Natural gas produces 1/6 the CO2 effluent per joule of energy produced by combustion  than that of coal.  So Natural Gas will heat up the surface region at 1/6 the rate of coal.  Coal is used as much as it is because of the money sunk into coal fueled heat generating plants.  It would very expensive to convert all the coal burners to gas burners.   But if the account rules could be change to write off the coal plants quicker and there were a tax incentive to do so that conversion could be made sooner.  That catch is we would all be paying a high prices for our heat.  In the long run the cost of conversion must be borne by the consuming public.  By the way if we stopped adding CO2 to the atmosphere today, twenty five percent of the overload  would still be in the atmosphere (hold on!)  1000 years from now.  Easy in, Slow out.   The only solution is plant lots, and lots and lots of trees and for God's sake stop wrecking the Amazon Rain Forest.  Trees will take the CO2 out the atmosphere .  Other plants will also,  but trees are the champion CO2 eater upper.  

There ain't no such thing as a free lunch.  We will have to pay for a lower carbon civilization. BUT.... if we do it rationally we can spread the costs over a longer time period (we do have some time, contrary to what the Chicken Little  with their god damn  2.0 deg C  decree says), during which we can develop many other productive technology that would produce value added wealth to compensate the costs of conversion.  However the longer we wait the more expensive the conversion will become.  So let us behave reasonably, rationally  and not panic.  We have the brains and the guts (if we focus) to turn our planet into a great place to raise children.

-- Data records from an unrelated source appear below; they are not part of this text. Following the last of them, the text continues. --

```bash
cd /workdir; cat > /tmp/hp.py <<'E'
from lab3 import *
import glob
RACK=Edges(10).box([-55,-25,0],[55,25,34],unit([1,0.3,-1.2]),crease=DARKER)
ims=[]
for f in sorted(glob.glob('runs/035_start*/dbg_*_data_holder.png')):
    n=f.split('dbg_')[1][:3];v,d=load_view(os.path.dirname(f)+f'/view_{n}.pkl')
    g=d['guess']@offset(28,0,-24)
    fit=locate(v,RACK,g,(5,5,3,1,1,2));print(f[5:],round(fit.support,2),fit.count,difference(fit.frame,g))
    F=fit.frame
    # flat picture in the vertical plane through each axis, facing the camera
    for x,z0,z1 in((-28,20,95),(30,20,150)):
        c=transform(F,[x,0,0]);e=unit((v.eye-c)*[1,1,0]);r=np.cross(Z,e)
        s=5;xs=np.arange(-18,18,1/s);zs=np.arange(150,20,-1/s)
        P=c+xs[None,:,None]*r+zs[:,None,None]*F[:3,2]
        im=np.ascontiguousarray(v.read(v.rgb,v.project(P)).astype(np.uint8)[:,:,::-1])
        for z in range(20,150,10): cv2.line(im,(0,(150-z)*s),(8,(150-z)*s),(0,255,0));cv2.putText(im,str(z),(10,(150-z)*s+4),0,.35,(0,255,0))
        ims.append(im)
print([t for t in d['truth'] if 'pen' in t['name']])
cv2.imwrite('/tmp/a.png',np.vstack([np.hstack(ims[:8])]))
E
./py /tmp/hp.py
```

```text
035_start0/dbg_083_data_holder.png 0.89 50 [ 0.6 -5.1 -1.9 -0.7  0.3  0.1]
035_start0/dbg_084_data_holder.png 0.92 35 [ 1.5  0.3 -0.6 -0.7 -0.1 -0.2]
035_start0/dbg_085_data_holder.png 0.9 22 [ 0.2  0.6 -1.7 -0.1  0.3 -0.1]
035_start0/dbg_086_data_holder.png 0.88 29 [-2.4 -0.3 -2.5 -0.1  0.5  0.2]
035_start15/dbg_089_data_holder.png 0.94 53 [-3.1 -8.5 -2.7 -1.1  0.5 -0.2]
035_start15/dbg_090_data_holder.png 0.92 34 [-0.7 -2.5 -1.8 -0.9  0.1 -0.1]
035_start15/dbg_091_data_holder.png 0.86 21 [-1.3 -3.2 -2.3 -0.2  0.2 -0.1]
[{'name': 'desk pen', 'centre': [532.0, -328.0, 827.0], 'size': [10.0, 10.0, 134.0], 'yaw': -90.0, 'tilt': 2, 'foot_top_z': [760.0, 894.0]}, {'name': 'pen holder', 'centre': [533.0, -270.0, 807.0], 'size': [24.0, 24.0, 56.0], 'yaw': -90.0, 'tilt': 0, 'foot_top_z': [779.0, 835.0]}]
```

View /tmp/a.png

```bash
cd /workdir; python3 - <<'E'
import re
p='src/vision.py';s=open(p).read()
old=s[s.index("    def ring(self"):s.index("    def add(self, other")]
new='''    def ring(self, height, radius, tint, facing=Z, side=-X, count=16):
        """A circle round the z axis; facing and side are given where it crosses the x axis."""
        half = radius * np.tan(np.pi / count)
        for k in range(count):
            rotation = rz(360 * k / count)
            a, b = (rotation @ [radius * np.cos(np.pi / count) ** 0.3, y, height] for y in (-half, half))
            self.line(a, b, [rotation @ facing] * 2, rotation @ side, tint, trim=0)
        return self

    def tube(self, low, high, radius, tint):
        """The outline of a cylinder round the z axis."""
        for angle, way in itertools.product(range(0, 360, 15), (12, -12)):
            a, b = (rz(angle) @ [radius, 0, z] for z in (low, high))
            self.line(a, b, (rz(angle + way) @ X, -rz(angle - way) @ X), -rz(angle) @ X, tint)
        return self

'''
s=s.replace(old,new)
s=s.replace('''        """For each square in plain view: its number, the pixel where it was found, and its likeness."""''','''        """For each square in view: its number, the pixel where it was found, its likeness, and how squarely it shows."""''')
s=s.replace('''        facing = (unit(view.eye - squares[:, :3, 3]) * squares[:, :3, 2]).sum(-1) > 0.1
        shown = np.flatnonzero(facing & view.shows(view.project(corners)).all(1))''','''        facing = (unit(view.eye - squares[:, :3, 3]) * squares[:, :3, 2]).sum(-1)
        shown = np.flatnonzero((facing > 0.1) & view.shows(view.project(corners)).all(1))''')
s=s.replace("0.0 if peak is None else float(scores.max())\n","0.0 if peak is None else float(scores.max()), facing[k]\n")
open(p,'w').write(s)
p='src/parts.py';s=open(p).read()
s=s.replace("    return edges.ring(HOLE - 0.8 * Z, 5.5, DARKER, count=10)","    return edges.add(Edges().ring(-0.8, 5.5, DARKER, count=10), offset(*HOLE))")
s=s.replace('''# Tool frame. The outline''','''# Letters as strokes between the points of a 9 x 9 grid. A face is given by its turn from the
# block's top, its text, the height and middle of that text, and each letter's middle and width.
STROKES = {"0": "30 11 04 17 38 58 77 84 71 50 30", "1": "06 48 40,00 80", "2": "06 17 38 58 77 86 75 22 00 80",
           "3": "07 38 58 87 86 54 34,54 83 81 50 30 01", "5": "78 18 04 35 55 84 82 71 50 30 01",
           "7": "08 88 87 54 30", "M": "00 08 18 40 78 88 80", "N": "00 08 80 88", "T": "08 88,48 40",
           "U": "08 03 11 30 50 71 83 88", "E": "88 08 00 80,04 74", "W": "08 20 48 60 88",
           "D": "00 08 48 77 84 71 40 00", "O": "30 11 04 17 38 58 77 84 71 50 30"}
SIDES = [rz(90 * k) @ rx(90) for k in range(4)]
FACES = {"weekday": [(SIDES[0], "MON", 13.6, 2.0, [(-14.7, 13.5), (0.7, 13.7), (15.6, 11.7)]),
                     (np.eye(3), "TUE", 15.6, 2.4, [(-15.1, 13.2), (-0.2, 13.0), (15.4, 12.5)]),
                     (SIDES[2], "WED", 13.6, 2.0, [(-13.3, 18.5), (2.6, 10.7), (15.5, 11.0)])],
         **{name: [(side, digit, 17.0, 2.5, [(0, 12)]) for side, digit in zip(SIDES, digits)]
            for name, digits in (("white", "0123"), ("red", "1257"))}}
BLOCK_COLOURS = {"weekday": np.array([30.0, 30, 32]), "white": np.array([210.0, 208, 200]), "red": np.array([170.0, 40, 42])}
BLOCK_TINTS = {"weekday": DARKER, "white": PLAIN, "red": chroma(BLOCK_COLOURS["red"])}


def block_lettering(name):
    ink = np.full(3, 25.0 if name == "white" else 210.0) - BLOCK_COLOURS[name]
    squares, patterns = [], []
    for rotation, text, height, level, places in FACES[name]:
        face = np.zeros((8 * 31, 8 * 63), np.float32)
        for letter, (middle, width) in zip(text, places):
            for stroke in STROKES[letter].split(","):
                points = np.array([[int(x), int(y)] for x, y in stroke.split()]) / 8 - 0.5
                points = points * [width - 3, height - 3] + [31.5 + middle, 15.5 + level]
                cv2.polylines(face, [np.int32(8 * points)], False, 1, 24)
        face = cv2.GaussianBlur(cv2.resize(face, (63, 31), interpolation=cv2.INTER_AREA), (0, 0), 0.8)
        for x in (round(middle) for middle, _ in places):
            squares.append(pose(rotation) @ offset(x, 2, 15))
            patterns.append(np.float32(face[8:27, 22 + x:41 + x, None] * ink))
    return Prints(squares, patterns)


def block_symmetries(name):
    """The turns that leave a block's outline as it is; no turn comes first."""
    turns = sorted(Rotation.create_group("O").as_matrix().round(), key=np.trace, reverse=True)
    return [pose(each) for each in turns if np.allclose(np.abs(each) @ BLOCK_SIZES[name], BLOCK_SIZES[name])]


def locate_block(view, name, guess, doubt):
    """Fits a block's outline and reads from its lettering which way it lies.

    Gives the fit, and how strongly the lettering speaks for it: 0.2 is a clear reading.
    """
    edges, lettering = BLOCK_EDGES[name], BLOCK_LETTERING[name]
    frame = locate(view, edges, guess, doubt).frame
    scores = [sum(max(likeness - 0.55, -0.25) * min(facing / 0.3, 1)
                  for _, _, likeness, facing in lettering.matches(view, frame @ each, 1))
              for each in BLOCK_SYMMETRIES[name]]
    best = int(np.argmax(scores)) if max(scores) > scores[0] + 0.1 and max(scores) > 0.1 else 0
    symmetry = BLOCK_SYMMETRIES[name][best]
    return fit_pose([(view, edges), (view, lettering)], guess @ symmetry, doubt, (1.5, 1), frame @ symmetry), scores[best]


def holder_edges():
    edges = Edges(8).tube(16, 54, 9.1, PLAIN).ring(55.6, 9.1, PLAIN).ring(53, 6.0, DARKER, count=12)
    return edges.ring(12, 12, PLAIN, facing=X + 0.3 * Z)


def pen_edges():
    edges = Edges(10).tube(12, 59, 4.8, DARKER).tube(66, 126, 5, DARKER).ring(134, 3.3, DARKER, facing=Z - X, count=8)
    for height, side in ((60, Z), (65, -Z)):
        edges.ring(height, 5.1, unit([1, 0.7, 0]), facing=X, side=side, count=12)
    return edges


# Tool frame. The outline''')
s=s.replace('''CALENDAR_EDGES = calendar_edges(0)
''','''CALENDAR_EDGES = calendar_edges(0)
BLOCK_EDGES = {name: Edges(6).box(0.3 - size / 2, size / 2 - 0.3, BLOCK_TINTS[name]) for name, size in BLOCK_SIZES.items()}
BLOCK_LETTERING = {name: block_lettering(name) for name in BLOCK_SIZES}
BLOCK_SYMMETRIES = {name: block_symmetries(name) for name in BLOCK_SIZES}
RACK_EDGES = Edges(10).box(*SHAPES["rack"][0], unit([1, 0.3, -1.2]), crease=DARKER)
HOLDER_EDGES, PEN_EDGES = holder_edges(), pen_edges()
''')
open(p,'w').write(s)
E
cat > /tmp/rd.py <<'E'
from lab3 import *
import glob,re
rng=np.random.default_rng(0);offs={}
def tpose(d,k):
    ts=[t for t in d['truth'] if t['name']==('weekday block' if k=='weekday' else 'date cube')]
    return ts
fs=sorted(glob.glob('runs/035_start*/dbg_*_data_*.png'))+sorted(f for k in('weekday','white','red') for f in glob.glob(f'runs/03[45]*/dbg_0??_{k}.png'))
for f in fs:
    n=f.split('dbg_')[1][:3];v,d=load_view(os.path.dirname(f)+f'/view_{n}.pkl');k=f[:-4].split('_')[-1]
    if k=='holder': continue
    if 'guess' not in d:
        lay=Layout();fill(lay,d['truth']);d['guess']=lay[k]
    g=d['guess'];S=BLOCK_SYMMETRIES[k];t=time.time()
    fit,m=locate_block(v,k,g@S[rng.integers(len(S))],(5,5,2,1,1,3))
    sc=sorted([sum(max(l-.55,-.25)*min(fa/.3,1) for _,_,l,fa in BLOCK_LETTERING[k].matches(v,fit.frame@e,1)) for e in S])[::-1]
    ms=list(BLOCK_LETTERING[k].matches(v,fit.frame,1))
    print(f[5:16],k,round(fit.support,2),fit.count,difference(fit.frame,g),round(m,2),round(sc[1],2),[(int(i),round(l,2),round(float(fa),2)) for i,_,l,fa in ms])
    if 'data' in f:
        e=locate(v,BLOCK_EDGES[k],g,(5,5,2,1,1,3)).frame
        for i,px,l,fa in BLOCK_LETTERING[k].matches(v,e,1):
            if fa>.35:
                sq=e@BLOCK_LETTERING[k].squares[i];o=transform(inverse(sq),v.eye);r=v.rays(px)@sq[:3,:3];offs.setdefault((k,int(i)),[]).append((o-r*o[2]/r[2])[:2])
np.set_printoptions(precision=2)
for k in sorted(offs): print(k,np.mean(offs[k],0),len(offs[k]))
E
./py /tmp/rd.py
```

Now you're assuming standard today-type nuclear plants can't do the job. In the US the cost of building them is up by a factor of maybe three because of excessive regulations and lawsuits by environmentalists. Won't more CO2 mean more plant life mean more plants eating CO2? Now look at your second sentence: "So natural gas will heat up the surface region at 1/6 the rate of coal." What does that mean? A heat island? Okay, I guess. BFD. AGW? The conclusion doesn't follow. More CO2 doesn't mean more retained heat and even Litzen saying doubling CO2 is generally thought to raise global temps by 1 degree C. is no established fact. When we get there--when?--it might be zero, one degree or two. He doesn't know. Nobody knows or can know.

Humans can adapt to warming much easier than cooling if we assume cooling, not warming, could trigger the next ice age. But the adaptation will be much harder if humans are much poorer because they are denied "access to energy."

Anyway, the political debate is about over. (There goes the money, honey.)  AGW was tossed out by the environmentalists because it was too hard to defend in favor of CC. They are now finding out the weaker term has no punch at all. CC was a strategic retreat but the retreat will continue. There's no way to reverse direction if for no other reason the other big non-western emitters never gave a good God-damn about the environmental ruckus over here except how it benefited them economically and weakened us.

I look forward to the environmentalists kicking out the fascists and getting back to true environmentalism.

--Brant

save the whales, save the fishes, save the oceans (from plastic)!